Archive for the ‘Profile’ Category

In A Relationship With….

Thursday, March 29th, 2012

Today, I happened to hear a podcast where a young woman told a story about her father…

She had an appealing voice and personality so I looked her up. She’s an actress in LA with a great look — she looks like Meryl Streep’s daughter. Pretty, but not too pretty with a slight bit of quirk (I mean that in the best way possible)…

Step 2 – Find out if she has a boyfriend.

Found her blog, no clue there.
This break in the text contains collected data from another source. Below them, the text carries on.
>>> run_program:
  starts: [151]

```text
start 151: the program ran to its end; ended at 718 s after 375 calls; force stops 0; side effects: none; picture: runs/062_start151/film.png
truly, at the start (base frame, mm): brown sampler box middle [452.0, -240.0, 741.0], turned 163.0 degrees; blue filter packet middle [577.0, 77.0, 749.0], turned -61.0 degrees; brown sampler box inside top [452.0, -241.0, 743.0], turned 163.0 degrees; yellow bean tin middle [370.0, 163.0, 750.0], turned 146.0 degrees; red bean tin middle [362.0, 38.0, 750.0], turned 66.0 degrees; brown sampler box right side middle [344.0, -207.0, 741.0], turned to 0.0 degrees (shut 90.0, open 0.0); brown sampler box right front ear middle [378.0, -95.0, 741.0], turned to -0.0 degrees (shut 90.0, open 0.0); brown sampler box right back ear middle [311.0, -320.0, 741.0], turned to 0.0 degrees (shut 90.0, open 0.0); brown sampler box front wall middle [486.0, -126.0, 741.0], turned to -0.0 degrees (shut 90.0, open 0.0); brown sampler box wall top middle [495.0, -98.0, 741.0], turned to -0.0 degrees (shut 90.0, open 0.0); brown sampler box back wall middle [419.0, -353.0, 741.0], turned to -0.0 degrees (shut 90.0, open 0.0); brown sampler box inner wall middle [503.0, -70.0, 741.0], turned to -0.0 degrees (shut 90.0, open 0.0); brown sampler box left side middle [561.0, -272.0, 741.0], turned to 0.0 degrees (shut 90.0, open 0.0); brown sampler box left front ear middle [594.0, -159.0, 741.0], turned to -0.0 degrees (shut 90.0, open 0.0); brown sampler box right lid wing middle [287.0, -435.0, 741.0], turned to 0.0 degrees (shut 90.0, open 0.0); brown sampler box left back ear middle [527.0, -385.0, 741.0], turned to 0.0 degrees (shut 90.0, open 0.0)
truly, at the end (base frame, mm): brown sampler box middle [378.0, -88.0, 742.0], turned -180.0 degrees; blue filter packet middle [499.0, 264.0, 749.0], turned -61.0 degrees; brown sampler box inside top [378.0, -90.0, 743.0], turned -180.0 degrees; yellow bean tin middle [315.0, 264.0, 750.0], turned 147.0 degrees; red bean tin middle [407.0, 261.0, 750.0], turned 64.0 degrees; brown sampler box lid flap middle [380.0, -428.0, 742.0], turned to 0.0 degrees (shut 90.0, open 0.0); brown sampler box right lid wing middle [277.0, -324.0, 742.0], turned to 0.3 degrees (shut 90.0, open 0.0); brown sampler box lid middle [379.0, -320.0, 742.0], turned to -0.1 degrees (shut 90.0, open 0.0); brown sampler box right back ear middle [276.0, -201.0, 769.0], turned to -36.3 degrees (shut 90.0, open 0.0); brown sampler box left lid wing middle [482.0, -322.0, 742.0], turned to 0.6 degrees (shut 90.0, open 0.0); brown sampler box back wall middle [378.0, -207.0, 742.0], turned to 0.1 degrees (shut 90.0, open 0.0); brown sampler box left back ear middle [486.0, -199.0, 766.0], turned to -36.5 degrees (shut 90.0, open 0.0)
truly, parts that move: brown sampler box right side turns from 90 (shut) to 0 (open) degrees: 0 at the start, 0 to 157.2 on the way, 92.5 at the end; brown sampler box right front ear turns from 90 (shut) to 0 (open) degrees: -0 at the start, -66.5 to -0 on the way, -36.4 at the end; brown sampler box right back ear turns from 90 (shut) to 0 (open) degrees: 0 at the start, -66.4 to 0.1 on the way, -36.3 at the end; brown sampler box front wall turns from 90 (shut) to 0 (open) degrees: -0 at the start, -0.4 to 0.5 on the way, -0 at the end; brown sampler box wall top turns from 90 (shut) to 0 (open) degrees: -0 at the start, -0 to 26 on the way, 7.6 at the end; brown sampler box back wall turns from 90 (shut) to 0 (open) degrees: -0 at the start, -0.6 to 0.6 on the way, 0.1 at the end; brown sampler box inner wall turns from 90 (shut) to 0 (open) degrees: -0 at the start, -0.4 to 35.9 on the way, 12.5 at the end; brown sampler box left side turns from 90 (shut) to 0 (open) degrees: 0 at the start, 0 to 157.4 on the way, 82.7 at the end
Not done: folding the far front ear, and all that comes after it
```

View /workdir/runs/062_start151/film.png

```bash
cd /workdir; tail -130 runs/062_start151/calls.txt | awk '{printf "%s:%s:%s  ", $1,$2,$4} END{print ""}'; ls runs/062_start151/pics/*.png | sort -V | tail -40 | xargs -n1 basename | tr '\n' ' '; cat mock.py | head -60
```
Found her acting website. No clue there (the last line of her bio wasn’t like: “She lives happily in LA with her boyfriend and their 2 dogs Cheeto and Max.”).

Her Facebook page gave me nothing. No “In a relationship with”, no “In a relationship” and then I dug through her photos.

No vacation pics with any guy, no wedding/bridesmaid pics and her date in a suit, no pics of her and another guy (maybe she’s a part-time nun?). Then it occurred to me — well, someone’s taking all these pictures….and then a clue…

There was a group pic of her standing next to a tall, swarthy vague-y handsome guy who had his arm around her (there were a smattering of dudes posing with her in other pics, even an arm around her waist, but wasn’t picking up “She’s mine!” vibe from them) — a guy I recognized from being in her acting reel.

I click on HIS page and VOILA! It says “In a relationship with Rebecca________________”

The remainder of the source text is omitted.